Автор книги: Алексей Елисеев
Жанр:
История
сообщить о нарушении
Текущая страница: 9 (всего у книги 23 страниц)
Продолжение программы
Сразу после окончания работы комиссии нас отправили в отпуск. Я говорю «отправили», потому что ни время, ни место его проведения мы не выбирали. Каманин ясно понимал, что теперь в пилотируемых полетах будет большой перерыв, и решил, что для отпуска удобнее всего использовать начало этого периода, пока дальнейшая программа еще не определилась. Нам и нашим женам дали бесплатные путевки в санаторий ВВС, расположенный на берегу Черного моря в местечке Чемитокваджи недалеко от Сочи. Санаторий находился в стороне от населенных пунктов, поэтому почти никого из посторонних там не было. Условия для отдыха прекрасные. Все отсыпались, загорали, купались, бегали, играли в теннис, по вечерам пили сухое вино – в общем, наверстывали упущенное за прошедший год подготовки. Отдыхавшие вместе с нами военные летчики, конечно, догадывались, что мы готовимся к космическим полетам, поскольку видели нас вместе с уже известными космонавтами, но никаких вопросов не задавали. Это облегчало нашу жизнь. Сложнее было с сочинским руководством. Те тоже знали, кто мы такие, но почему-то стремились обязательно с нами как следует выпить. Однажды, совершенно неожиданно, они приехали в наш санаторий к обеду большой компанией и осуществили задуманное. Нам с Кубасовыми повезло – мы куда-то уходили из санатория и вернулись часа через два после того, как трапеза стартовала. Остальные были вынуждены участвовать в бурном веселье с самого начала. Когда мы пришли, вид у некоторых визитеров был такой, как будто они страдали водянкой и косноязычием одновременно. Отдых в этот день был испорчен, но всего на один день, потом заботы снова исчезли. Если о чем мне и приходилось беспокоиться, так это о том, как бы не располнеть. А вот с этим-то я и не справился. Несмотря на то, что заставлял себя почти целыми днями двигаться – бегать, плавать, играть в теннис, я поправлялся, как на дрожжах. Наверное, при подготовке к полету энергии все-таки тратится больше или психологическая нагрузка препятствует усвоению съеденного. Во всяком случае, за двадцать четыре дня я поправился на шесть килограммов. Это было ужасно! Я тогда завидовал Валере Быковскому. Он первые две недели спал или лежал с книгой в постели по двенадцать-четырнадцать часов в сутки – и не полнел. Возможно, потому что он пропускал в эти дни завтраки, а иногда даже обеды. Если бы только знать, как устроен наш организм и как им можно управлять!

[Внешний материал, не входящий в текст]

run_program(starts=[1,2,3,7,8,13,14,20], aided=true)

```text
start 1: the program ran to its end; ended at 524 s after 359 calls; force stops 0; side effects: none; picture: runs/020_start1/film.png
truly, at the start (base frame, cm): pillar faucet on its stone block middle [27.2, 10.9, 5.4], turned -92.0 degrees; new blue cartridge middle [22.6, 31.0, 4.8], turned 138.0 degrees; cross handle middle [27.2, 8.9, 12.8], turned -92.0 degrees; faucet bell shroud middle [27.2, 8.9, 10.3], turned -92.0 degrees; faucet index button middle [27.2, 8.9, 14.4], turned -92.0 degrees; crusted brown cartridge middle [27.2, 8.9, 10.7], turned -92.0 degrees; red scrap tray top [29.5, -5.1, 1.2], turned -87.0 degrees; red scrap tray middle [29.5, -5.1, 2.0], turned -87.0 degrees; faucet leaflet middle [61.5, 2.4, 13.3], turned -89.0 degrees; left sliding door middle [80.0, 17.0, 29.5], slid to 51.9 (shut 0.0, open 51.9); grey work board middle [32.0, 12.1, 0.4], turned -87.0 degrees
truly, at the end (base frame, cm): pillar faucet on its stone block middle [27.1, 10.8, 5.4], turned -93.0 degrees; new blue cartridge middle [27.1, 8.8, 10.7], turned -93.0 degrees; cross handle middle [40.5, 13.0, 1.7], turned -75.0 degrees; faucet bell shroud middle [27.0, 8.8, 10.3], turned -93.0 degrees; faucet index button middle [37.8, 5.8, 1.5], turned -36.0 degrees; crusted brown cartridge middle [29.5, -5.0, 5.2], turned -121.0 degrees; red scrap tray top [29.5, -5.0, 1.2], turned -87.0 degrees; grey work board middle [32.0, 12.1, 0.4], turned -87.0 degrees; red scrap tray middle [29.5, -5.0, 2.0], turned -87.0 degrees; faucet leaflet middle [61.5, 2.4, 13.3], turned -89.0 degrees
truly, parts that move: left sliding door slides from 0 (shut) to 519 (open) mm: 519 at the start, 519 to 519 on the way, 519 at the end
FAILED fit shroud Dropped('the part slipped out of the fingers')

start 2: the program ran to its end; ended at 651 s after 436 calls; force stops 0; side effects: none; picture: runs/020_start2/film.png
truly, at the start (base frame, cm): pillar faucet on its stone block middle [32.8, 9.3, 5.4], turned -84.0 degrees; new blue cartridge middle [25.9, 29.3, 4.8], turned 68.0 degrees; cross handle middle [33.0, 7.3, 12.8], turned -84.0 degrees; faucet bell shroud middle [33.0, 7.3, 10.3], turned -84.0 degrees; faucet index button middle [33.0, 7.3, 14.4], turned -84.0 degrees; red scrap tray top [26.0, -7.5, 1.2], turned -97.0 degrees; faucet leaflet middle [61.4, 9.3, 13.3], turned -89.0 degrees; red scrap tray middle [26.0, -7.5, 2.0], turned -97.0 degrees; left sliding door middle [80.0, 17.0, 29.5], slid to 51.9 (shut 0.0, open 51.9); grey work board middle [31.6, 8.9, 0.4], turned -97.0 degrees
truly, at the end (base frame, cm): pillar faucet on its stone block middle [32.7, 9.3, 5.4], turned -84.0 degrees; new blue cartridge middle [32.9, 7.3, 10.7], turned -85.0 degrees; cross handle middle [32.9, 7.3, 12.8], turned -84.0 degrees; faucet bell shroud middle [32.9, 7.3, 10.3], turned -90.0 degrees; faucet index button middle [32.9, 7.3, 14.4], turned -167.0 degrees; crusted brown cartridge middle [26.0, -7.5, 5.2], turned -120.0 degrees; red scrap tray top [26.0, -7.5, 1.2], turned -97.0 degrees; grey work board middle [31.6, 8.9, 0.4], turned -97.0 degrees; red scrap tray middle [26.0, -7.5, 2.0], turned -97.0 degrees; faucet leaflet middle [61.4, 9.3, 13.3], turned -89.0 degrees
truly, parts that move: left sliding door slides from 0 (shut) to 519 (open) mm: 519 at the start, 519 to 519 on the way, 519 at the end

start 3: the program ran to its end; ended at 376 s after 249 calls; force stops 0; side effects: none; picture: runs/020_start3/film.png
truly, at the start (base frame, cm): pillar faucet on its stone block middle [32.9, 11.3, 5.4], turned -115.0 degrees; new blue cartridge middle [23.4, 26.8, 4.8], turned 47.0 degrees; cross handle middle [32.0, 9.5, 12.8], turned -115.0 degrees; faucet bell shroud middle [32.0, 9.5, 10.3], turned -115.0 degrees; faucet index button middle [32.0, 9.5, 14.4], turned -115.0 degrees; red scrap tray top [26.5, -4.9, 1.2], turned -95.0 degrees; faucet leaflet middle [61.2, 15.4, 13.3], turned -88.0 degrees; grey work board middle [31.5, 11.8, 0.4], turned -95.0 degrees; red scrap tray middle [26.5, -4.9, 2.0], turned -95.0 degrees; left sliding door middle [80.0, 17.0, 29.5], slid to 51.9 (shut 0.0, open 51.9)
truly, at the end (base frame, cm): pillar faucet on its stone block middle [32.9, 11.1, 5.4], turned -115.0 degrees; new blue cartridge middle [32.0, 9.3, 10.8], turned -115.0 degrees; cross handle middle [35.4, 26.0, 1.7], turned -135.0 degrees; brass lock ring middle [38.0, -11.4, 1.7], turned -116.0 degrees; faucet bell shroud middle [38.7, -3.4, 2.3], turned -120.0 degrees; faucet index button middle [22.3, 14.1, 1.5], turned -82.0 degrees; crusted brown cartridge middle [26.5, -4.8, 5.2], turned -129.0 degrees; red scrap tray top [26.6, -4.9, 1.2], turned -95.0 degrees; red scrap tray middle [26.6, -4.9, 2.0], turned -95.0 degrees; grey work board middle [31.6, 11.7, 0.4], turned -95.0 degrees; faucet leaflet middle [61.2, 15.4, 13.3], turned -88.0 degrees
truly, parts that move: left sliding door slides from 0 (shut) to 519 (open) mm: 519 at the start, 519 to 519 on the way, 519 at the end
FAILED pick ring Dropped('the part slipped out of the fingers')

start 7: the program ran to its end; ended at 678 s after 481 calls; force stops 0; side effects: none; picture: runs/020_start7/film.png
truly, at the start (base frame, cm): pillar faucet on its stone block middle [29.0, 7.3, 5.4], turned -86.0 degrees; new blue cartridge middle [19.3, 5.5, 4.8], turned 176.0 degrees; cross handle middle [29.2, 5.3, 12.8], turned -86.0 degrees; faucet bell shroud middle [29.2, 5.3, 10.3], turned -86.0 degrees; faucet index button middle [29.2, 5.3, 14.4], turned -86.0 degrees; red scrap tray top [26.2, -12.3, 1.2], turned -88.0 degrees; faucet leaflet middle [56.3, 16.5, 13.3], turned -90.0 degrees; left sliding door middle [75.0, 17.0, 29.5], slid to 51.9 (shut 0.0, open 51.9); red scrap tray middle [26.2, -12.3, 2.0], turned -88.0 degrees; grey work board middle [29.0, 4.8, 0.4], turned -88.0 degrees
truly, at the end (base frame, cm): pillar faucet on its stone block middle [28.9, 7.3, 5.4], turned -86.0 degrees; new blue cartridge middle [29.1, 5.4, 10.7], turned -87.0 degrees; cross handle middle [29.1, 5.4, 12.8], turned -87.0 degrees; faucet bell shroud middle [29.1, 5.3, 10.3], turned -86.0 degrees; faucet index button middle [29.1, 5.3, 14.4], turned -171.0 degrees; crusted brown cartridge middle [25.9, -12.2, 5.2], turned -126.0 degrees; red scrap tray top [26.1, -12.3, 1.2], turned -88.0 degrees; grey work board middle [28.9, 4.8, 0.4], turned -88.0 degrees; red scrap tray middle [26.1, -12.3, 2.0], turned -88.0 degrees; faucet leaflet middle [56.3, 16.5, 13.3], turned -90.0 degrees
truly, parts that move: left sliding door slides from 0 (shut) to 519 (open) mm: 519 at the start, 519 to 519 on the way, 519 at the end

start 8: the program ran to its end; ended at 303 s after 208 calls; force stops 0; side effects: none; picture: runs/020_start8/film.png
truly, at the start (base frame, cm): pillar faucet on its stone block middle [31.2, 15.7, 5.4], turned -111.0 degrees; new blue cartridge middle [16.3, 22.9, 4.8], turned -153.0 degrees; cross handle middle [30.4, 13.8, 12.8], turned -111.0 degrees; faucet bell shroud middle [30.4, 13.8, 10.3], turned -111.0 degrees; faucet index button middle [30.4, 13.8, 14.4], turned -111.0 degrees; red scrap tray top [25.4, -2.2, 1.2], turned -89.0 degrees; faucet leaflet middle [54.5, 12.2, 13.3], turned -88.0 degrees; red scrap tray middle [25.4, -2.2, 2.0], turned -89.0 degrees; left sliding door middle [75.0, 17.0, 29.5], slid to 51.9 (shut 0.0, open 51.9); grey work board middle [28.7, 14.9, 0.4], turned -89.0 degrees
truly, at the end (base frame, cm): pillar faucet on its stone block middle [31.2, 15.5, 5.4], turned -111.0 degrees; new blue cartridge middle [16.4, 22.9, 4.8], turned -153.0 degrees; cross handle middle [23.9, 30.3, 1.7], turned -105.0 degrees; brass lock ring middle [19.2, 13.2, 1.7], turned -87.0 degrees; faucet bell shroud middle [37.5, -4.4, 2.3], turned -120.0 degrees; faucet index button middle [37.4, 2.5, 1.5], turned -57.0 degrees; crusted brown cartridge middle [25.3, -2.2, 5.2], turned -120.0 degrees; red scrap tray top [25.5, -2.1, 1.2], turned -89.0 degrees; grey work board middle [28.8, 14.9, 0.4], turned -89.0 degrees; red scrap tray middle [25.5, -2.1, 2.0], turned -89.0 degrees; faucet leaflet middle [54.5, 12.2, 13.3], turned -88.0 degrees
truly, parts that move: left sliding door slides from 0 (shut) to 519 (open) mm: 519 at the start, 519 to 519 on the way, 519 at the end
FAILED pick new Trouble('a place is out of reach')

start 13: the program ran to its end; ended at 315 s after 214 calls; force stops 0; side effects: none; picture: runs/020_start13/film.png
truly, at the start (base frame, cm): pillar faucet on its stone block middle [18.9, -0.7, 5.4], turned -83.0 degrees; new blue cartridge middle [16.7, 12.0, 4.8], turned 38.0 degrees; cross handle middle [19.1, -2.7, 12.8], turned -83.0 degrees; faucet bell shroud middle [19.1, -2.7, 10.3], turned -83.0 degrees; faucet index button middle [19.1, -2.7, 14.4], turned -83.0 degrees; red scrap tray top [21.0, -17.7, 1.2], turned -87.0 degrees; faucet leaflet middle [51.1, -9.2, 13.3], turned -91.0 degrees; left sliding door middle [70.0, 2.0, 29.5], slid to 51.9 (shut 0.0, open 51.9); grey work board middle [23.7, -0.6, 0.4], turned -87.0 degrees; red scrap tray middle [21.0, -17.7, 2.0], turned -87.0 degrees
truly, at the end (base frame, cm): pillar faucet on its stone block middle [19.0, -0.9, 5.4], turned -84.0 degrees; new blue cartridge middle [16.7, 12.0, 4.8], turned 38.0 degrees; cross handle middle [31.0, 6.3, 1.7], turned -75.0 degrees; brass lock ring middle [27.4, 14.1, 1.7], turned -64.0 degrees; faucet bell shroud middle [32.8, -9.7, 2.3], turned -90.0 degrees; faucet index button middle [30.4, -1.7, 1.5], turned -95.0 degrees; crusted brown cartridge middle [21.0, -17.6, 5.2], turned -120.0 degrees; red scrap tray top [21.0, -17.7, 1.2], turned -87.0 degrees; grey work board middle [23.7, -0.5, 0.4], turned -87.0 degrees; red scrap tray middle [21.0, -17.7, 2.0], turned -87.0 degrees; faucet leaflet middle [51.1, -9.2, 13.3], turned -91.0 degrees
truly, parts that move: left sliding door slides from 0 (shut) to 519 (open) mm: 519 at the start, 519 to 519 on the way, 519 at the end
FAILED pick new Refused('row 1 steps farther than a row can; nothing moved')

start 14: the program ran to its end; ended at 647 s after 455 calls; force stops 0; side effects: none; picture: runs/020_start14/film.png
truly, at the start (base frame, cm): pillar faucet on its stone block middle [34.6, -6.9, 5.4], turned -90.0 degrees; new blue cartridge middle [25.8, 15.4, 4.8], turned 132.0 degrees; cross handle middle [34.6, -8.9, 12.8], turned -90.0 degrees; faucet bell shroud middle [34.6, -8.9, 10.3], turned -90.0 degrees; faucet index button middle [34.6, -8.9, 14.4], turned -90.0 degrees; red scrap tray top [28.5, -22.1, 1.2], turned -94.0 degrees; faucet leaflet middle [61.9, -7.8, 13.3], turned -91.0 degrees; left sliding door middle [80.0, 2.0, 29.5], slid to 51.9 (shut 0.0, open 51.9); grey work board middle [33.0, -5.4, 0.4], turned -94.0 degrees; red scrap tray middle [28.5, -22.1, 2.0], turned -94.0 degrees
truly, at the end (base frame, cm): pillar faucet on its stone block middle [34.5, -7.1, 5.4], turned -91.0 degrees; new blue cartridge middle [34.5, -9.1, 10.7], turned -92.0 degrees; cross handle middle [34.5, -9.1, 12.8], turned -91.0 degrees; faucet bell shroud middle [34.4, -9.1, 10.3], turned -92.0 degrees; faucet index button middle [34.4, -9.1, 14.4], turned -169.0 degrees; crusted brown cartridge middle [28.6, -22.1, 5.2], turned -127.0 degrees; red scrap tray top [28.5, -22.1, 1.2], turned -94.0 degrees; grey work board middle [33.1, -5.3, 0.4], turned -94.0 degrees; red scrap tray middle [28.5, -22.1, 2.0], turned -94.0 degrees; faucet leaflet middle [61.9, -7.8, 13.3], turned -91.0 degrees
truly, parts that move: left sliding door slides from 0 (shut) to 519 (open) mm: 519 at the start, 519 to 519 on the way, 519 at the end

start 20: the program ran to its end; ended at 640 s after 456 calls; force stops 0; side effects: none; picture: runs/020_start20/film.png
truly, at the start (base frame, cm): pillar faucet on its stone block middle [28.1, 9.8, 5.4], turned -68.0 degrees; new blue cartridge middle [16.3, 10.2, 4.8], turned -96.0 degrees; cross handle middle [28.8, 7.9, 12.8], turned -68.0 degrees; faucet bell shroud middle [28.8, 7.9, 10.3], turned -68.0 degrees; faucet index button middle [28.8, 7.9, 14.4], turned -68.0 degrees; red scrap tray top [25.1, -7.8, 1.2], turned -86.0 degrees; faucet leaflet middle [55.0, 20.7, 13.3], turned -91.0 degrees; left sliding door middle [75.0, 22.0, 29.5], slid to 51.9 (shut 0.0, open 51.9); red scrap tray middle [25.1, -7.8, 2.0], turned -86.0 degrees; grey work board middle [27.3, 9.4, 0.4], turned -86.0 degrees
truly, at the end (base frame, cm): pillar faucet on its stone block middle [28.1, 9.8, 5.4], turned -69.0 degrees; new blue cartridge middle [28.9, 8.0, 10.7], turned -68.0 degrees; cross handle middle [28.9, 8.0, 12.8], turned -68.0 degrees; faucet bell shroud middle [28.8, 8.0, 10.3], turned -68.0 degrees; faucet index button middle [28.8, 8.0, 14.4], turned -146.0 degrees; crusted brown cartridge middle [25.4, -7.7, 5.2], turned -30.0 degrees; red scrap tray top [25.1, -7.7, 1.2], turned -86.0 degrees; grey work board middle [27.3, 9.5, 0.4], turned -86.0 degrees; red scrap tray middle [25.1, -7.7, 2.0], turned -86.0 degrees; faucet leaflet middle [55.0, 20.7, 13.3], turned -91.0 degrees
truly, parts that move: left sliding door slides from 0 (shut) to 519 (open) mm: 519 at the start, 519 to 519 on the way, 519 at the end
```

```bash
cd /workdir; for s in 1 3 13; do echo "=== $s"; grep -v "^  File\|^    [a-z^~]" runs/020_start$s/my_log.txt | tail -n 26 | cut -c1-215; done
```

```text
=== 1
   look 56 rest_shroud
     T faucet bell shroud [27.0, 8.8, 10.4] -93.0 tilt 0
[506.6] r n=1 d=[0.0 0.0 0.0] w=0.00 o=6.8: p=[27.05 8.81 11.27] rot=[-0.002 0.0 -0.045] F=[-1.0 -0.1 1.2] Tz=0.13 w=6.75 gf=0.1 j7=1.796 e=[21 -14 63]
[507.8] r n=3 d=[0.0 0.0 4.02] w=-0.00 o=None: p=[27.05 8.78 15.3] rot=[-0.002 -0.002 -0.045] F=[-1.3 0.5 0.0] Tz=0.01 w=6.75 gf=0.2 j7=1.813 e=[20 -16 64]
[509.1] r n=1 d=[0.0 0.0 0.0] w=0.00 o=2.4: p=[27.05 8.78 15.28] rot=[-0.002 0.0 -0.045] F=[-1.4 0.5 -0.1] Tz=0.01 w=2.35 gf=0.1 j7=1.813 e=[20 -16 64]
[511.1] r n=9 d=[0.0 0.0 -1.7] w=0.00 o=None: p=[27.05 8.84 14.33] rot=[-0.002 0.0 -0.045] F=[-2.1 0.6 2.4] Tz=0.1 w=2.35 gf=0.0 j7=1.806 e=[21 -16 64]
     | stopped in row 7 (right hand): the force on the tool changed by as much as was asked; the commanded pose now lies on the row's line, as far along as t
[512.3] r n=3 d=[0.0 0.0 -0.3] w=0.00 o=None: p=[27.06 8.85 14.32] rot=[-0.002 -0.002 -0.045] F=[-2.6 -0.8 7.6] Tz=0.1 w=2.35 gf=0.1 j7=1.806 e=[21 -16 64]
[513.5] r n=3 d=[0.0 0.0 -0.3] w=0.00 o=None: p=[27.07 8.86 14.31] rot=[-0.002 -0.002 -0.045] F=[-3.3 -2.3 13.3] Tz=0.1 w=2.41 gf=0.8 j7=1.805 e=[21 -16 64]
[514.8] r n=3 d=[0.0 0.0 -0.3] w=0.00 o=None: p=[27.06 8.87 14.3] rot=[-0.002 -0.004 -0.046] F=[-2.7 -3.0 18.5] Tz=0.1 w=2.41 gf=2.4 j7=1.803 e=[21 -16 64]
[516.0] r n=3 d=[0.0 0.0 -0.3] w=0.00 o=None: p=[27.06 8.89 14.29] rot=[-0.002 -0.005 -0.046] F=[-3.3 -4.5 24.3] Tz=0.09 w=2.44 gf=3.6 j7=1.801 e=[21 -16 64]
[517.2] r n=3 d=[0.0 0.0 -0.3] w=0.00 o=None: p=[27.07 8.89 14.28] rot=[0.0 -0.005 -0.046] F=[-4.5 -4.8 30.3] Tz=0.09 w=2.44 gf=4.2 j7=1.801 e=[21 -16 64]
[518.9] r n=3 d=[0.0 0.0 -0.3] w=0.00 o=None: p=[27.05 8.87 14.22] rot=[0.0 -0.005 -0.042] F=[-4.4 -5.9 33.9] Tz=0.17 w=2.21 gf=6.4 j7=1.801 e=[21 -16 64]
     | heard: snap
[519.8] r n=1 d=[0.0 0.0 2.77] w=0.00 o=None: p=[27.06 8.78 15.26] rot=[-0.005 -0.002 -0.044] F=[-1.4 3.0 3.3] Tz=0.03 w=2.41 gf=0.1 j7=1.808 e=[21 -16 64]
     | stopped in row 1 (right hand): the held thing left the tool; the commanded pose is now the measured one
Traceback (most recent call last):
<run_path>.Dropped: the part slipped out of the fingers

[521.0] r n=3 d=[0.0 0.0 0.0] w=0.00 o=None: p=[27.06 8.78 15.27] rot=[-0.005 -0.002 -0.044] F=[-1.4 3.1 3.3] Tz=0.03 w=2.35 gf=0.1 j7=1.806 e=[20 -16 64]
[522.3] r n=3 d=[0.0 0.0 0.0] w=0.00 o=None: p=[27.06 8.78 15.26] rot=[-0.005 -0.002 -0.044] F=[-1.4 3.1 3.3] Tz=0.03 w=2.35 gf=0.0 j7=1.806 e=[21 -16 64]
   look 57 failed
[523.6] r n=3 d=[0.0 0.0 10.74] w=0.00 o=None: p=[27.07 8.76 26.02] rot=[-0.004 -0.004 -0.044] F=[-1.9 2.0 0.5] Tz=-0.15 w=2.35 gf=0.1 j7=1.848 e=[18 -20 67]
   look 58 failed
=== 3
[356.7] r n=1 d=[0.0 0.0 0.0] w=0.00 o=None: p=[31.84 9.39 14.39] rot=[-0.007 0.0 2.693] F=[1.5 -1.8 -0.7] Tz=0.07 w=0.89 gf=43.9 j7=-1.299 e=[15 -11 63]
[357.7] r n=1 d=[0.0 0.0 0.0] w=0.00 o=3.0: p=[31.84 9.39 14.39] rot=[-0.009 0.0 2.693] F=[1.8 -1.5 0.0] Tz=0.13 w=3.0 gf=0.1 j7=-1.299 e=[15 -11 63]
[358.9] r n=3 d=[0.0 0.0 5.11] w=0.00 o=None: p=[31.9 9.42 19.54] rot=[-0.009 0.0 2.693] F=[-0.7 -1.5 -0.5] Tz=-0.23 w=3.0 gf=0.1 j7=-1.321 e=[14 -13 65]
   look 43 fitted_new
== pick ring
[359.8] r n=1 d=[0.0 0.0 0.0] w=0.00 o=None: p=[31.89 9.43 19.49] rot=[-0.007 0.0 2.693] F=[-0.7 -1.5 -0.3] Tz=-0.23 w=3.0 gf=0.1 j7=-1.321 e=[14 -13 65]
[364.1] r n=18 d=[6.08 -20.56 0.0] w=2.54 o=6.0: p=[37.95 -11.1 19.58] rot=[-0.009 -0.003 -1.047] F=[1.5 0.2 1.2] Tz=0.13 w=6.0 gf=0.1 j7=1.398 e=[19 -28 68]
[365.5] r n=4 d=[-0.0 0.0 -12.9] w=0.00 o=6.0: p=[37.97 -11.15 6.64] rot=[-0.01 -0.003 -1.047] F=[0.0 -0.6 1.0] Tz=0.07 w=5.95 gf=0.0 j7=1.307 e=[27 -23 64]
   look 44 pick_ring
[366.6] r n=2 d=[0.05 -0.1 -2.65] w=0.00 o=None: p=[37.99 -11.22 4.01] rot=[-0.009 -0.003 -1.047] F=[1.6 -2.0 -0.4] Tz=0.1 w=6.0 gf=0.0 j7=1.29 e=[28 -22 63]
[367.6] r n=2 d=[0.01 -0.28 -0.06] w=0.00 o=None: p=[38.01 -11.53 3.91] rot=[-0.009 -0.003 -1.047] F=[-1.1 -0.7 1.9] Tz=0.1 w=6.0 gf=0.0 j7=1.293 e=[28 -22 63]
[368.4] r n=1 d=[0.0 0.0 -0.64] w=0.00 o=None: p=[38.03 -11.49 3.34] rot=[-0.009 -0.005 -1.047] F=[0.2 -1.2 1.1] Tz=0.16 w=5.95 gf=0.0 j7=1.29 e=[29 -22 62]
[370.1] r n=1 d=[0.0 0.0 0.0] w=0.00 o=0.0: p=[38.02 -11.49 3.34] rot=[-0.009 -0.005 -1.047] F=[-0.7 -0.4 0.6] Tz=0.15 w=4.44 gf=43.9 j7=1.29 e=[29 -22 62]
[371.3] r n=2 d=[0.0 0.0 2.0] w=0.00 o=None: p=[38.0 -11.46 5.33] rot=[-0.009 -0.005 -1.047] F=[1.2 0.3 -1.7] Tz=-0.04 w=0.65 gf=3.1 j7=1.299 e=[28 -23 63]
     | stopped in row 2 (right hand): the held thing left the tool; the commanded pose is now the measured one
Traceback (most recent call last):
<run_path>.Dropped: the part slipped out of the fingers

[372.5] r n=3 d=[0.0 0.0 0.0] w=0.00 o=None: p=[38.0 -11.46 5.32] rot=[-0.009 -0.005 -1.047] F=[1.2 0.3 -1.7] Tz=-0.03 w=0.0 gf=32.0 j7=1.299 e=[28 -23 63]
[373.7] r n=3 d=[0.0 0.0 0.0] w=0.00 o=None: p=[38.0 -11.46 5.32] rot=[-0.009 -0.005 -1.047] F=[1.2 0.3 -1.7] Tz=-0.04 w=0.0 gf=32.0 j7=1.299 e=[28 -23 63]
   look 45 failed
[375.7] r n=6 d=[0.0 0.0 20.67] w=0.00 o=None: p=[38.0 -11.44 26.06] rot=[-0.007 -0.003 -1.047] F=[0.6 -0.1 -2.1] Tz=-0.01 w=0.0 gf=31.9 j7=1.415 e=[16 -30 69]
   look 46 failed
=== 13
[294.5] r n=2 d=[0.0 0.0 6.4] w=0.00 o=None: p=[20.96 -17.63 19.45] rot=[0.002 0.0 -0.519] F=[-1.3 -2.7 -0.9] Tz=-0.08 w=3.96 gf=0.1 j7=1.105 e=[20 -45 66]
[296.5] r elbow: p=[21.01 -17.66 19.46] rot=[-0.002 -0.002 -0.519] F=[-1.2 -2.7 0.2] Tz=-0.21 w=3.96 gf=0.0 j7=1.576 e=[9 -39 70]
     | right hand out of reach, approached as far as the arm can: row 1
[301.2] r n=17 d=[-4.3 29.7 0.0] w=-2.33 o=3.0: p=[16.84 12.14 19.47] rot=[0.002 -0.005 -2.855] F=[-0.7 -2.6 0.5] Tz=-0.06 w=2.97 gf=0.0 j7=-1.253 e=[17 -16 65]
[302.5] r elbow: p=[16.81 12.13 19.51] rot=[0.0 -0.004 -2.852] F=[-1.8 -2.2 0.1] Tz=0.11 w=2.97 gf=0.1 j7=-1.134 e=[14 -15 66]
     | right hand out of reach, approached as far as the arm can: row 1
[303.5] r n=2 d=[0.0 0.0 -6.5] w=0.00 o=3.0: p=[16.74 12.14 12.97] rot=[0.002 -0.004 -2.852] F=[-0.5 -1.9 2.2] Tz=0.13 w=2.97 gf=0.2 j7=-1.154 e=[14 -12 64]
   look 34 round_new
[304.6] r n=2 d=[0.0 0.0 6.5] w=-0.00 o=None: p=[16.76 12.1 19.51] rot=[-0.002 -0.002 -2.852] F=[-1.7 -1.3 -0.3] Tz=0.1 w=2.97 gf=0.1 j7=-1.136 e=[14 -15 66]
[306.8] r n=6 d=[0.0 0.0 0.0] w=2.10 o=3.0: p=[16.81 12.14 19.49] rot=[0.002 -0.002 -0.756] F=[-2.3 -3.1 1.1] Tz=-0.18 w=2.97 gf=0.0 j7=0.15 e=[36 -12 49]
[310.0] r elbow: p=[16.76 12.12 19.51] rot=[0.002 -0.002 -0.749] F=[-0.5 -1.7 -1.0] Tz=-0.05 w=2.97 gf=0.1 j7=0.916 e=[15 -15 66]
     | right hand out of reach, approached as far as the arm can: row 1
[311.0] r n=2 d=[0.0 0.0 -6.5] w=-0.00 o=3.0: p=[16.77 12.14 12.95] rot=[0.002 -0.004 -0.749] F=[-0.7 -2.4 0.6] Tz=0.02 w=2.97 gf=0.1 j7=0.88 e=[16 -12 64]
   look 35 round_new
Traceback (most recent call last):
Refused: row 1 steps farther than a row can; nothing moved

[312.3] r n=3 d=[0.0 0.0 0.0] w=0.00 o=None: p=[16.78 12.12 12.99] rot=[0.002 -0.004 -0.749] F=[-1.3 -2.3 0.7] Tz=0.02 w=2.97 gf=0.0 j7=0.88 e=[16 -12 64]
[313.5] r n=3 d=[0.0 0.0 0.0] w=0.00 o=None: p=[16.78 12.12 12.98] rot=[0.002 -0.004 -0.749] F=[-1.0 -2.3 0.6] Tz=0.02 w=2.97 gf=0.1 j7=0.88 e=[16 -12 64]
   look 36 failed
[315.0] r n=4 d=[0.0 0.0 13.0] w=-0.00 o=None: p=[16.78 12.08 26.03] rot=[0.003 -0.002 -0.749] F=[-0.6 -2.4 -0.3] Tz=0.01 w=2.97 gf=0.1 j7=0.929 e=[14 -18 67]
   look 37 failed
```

Помню, много позже я летел с американскими астронавтами в самолете и слышал, как двое из них, наполовину в шутку, наполовину всерьез, рассуждали по поводу пользы физкультуры. Оказалось, что один из них занимается физкультурой регулярно и много, а второй – нерегулярно и мало. Так вот, второй говорит первому:
– Понимаешь, каждому человеку отведено на жизнь определенное количество сердечных сокращений. Когда ты бегаешь, сердце сокращается чаще и ты свою жизнь укорачиваешь.
Первый возражает:
– Да, конечно, ресурс сердца не безграничен. Но когда я бегаю, я приучаю сердце работать более эффективно, и потом в спокойной жизни оно сокращается реже, чем у тебя. Поэтому на самом деле я продляю свою жизнь.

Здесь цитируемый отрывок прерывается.